Review – Skydiggers

Album: Let’s Get Friendship Right
Release Date: October 4, 2019
Genre: Alternative Rock

Let’s Get Friendship Right is the newest album from Toronto based band, Skydiggers.

In their press release, Skydiggers says the album was created in response to the recent loss of several friends and family members – specifically to use the power of music to heal in this difficult time. The mood of grief does indeed seem baked into the DNA of each song of Let’s Get Friendship Right, but overall, optimism and hope are the moods of this album. Using slightly horse, hushed male vocals, layered chorus, electric guitar & bass, electronic samples, drum, horns, harmonica, saxophone, Let’s Get Friendship Right is generally a light and hopeful album. Even the name of the album itself ‘Let’s Get Friendship Right’ infers a previous loss, but overriding optimism to try again and be successful.

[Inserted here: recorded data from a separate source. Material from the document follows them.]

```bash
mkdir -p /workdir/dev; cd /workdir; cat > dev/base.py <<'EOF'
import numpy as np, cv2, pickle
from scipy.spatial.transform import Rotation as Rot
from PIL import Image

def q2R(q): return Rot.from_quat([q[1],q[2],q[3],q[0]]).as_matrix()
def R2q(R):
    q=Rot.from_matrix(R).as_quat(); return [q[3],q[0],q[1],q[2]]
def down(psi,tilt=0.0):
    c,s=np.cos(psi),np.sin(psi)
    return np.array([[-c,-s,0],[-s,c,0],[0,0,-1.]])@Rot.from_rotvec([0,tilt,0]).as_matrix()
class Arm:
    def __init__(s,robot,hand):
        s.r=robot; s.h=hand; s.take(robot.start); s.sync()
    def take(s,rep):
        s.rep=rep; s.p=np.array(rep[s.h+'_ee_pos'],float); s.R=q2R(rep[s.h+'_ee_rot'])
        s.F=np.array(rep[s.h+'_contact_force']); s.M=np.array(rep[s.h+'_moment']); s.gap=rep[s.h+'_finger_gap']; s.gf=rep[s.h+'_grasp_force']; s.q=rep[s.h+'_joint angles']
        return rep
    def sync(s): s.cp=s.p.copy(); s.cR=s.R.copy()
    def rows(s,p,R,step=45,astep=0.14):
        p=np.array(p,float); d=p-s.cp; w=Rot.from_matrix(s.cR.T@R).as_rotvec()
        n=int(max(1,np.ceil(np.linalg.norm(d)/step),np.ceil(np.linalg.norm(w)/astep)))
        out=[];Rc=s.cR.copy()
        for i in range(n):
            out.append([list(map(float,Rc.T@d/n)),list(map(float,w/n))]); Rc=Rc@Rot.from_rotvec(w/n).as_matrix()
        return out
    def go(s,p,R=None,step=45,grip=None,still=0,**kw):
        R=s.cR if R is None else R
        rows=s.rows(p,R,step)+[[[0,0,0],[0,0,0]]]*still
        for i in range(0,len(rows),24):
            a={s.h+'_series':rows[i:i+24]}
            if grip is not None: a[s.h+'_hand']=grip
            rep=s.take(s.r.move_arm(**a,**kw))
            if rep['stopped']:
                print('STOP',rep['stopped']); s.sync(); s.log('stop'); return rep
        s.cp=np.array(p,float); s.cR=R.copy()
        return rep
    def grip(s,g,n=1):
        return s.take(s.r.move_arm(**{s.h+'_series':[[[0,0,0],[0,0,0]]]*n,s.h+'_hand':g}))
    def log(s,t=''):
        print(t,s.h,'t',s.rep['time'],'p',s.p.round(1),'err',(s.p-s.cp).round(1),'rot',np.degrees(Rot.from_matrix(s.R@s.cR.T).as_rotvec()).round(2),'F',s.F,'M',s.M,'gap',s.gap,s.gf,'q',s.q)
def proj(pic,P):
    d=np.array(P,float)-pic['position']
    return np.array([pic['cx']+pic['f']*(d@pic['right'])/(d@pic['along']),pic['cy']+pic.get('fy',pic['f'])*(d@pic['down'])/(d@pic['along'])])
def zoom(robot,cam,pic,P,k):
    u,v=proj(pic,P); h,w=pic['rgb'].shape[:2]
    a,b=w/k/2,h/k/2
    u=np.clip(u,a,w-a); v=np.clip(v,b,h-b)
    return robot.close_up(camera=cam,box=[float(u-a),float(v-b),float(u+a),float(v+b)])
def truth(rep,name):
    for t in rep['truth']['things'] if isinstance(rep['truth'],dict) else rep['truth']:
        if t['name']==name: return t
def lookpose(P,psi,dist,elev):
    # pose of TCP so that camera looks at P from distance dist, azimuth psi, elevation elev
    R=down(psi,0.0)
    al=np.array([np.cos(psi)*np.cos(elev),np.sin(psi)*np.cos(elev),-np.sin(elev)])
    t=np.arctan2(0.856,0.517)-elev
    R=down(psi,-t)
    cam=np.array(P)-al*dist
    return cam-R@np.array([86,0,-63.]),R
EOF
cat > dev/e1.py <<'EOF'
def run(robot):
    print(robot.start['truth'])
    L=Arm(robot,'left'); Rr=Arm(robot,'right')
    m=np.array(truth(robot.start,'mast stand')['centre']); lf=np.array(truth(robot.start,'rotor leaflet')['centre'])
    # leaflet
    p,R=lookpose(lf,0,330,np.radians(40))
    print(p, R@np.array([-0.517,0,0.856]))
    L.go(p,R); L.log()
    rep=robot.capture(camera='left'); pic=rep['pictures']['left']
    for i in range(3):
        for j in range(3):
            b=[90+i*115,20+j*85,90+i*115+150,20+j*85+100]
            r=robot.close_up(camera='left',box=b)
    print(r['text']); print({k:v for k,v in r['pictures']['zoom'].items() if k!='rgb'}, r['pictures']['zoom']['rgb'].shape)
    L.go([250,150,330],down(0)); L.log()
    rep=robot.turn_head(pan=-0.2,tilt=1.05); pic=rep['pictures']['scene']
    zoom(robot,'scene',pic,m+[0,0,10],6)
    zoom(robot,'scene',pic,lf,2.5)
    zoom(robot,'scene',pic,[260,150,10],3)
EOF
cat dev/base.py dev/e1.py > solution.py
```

Standouts on the albums to me were the tracks “Questions of Love” and “Ineligible”. “Questions of Love” is a bouncy departure from the slower rhythm of some of the other tracks of the album, with upbeat, funky guitar riffs, horn, and saxophone solos. This track has incredible energy I would love to dance to at the feet of a Skydigger’s stage. “Ineligible” is almost the polar opposite of “Questions of Love”, though, as the lead singer angrily speaks (not sings) lists of discriminatory legal language for ‘ineligibility’ over the chaotic instrumentation of their full band. This experimental format really helps the listener feel the frustration of being told one is ineligible by reason of race, gender, orientation or religion. This is the only angst-ridden track on Let’s Get Friendship Right and seems a cathartic release for the aforementioned grief that seems to haunt but not override the tone of previous tracks. It’s not a track for dancing, but for anyone who has had condescending language of bureaucracy tell them they were ‘ineligible,’ I think it will resonate heavily.